There has been plenty of activity recently reported, with some noting a particularly long hatch period. Applications of the product should continue to be made when peak activity of the adult crane fly on the wing are observed, if this has given satisfactory results previously. If satisfactory control is not been achieved, new research indicates applications can be made up to one month after peak flight. Adult flies commence egg laying almost immediately, with hatching and larvae emergence about two weeks later; Acelepryn is most active on the 1st and 2nd instar larval stages. As with an integrated approach to disease management, monitoring, record keeping and understanding of the pests organisms life cycle are key factors for success.
With the relatively dry August and September, worm activity has been minimal for most, however as moisture levels continue to rise, these may become a major issue to contend with. There are no legal controls for earthworms and any product which is applied to directly affect them is done so illegally. Cultural management is the only route currently available. There are many options available, but the result should be measured against the amount of input required to get those results and then whether it is justifiable to carry the practices out.
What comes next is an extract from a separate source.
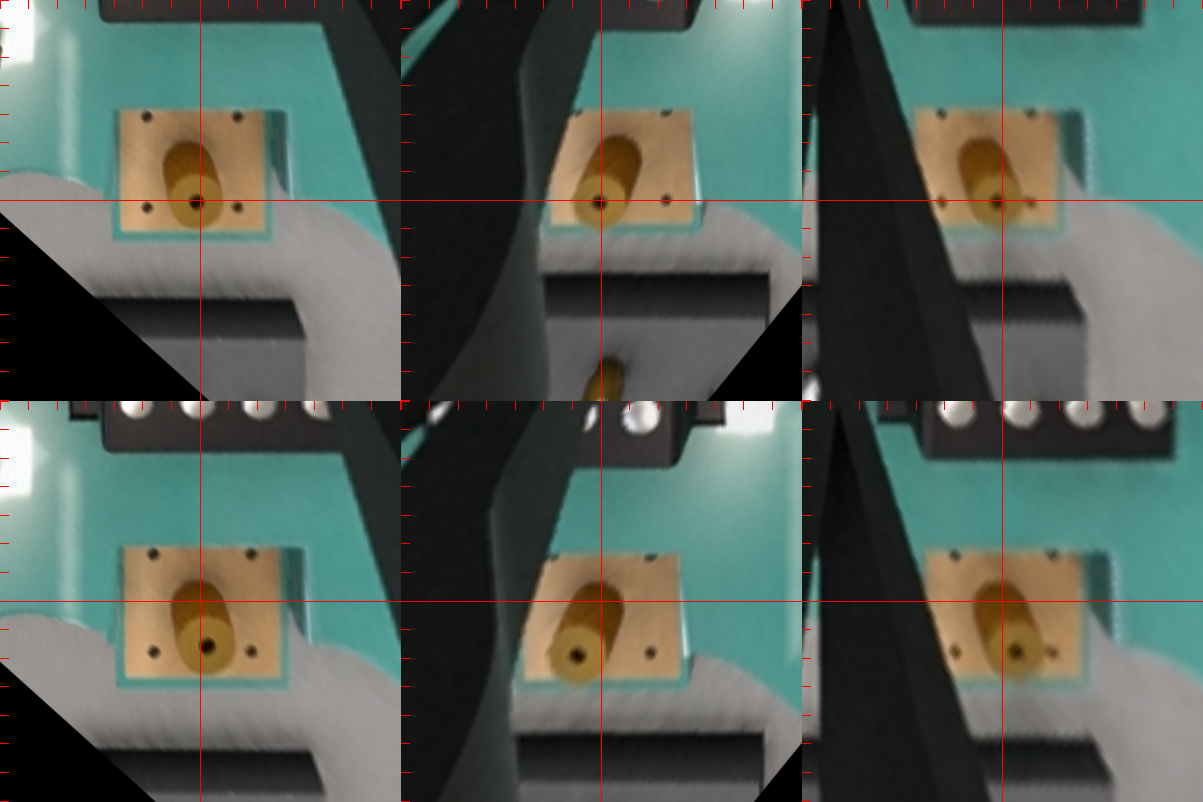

Practices such as localised surface acidification, removal of grass clippings to reduce their food source and sanding of surfaces to assist in the drying out and dispersal of casts. This does not completely eradicate the problem, but it will lead to less negative lasting impressions on the surface from the casts. Sulphate of iron is often used as a surface acidifying agent, but it is worth using with caution to avoid over application which may lead to negative effects to plant health throughout the rest of the year.
Keep machinery in good order, clean after use and top up any oil/fuel levels.
Check cutting cylinders are at correct cutting height and are sharp.